It's that time of year again... and having loved the gardening reading last year I am already back at the shelves for more of the same this year.
I have been itching to read Four Hedges by Claire Leighton (1898 - 1989) but each time I had picked it up it hadn't been April, which is when the book starts its monthly meander through the year. Flicking ahead to July or September just hadn't worked, but I love books like this so I have made a time-appropriate start and this will be one of the books to read each month.
My edition is published by Little Toller and comes with an introduction by Carol Klein who elaborates on the half acre garden at Four Hedges in Monk's Risborough, in the Chilterns, taken on by Claire Leighton and her partner, political journalist (Henry) Noel Brailsford in the early 1930s. E.M.Forster lived in the area, as did artist John Nash, whilst novelist Winifred Holtby had a cottage nearby. Claire took lessons from and would also model for the sculptor Eric Gill, and thus, not unlike the lives of Gilbert and Mary Cannan, there was no lack of cultural and social opportunity with like-minded people.
I like Carol Klein's suggestion that Claire doesn't profess to know it all when it comes to gardening, that this project is a learning curve and that there is much in the book with which to identify. There might be one or two things that don't quite happen for me, like the gloves, but the episode still resonated...
'Who wouldn't identify with pulling off the gardening gloves, the better to get to grips with the soil, to feel it and love it, abandoning not just gloves but all inhibition and restraing that deny the very visceral experience of gardening...'
I'm not there yet, once a nurse, always a nurse...I still love my gloves and have pairs for every purpose... potting, planting out, pulling up brambles, weeding, wet gloves, dry gloves, pretty gloves. Who knew I would find gardening gloves such a treat and be thrilled every time someone gives me a new pair.
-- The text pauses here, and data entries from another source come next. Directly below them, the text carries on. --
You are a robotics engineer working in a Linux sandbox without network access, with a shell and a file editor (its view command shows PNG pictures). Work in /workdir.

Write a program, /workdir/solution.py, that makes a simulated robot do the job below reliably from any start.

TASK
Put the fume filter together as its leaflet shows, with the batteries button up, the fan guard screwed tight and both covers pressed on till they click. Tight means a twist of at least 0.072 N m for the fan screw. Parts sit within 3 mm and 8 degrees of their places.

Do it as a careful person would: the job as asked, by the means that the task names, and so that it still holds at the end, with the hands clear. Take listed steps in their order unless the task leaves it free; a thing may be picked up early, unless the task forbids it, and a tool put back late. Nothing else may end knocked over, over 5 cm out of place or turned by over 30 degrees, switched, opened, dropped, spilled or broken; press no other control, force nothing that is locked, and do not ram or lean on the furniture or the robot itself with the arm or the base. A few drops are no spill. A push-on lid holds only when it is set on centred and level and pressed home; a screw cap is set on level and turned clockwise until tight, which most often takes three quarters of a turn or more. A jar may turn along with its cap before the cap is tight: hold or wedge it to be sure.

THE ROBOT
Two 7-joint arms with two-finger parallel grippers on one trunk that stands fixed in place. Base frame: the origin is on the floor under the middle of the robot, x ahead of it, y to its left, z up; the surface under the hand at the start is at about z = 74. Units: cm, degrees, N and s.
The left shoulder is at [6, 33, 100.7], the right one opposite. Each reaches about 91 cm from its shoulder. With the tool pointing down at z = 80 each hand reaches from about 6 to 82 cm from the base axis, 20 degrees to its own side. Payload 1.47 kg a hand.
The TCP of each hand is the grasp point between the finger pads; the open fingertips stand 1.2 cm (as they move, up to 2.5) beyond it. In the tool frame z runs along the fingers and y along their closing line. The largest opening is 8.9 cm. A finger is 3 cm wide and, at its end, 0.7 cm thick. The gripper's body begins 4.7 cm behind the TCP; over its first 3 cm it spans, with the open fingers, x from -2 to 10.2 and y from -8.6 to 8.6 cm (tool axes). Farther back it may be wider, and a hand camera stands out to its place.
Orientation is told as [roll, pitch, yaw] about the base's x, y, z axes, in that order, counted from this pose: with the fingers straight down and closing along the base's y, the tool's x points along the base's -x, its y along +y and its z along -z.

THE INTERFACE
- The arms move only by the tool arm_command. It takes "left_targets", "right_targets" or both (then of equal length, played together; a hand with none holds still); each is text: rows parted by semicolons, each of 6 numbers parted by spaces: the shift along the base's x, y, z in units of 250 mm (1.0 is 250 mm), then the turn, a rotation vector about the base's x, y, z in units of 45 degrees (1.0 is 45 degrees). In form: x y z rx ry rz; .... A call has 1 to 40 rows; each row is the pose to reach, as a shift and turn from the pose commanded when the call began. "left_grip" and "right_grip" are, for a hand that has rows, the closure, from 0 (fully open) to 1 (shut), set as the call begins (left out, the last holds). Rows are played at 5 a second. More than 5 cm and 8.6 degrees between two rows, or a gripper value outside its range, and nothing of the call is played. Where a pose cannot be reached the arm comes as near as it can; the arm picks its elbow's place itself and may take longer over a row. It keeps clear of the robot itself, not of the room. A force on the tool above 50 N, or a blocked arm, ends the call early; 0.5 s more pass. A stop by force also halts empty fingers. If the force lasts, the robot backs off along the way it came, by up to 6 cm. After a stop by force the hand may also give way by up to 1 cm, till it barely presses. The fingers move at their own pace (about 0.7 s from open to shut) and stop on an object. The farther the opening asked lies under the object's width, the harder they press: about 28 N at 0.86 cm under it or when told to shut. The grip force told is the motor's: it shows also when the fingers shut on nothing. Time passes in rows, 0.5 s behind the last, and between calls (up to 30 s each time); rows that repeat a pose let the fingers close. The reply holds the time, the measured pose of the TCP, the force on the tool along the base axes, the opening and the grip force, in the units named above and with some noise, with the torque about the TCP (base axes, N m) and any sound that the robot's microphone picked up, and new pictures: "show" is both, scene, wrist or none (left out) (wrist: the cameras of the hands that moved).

The woodcuts are of course things of beauty and something I understood much more about once I had read Frances Spalding's excellent and very readable biography of another wood-engraver, Gwen Raverat - Friends, Family, Affections and with whom Claire Leighton often exhibited along with Eric Ravilious. It's all about end-grain versus the much softer side-grain of the wood, and the difference between engraving and cutting took on a significance of which I knew little.
And I had forgotten that Claire Leighton's brother was the Roland Leighton who had been engaged to Vera Brittain and who was killed so tragically in the Great War. Then I discover a Crisis of Brilliance connection in that Claire studied at the Slade under the tutorship of Henry Tonks after the war.
April has already yielded a lovely moment...knowing that their chalky soil is unsuitable for Lupins, but still desperate to grow them, Noel cycles off into Oxfordshire and brings back a sack full of 'wonderful brown soil' ...strapped across the back wheel of his bicycle 'like the saddlebags of a Mediterranean donkey. Who can know the couple's joy at the sight of something so simple...
'For there is something luxurious in dark brown soil to those who live in the world of pale grey chalk.'
A gentle 'growing' rain falls which is looked on as a friend and I will try better to do likewise. I usually do but this winter has tested most of us to the limits of our precipitation tolerance. As I read of the first swallows arriving I realise it will be soon be time for ours, and then I wonder how they will cope with the absence of their old nest. After years and years of brood after brood the swallows left it alone last year so we decided to remove and will see if they might start afresh...I know this feeling well...
'We grow excited as we see them prospecting in front of the house... there seems no way of informing a bird that she will be welcome and cared for and left undisturbed...'
I would add ...'and that we feed Magnus beyond his internal plimsoll line in the hope that he will sleep and ignore you.' Cats never seem to have bothered our swallows in the past so here's hoping we see this...
...followed by this happy little brood.
Claire Leighton and Noel Brailsford's story seems to end less happily. Having been trapped in a loveless marriage since 1898, with a wife who refused him a divorce, Noel and Claire lived together for several years after they met in 1928. When Noel's wife Jane finally died of alcoholism in 1937, leaving the way clear for the couple to marry, Noel, consumed by guilt and self-recrimination, suffered an emotional breakdown, effectively destroying his relationship with Claire who left Four Hedges behind for a new life in the USA in 1939.
I wonder how painful it must have to leave her beloved garden...
It's not something I could even begin to imagine at the moment, and how Claire must have felt when she heard that Noel had met and married a German refugee forty years his junior can only be guessed, but she achieved similar acclaim for her work in the US, where she settled and lived in Connecticut, remaining unmarried until her death in 1989.
It is only to be hoped that their garden at Four Hedges at least gave the couple some pleasure during their time together and I am certainly looking forward to 'armchair' gardening alongside them through this coming year.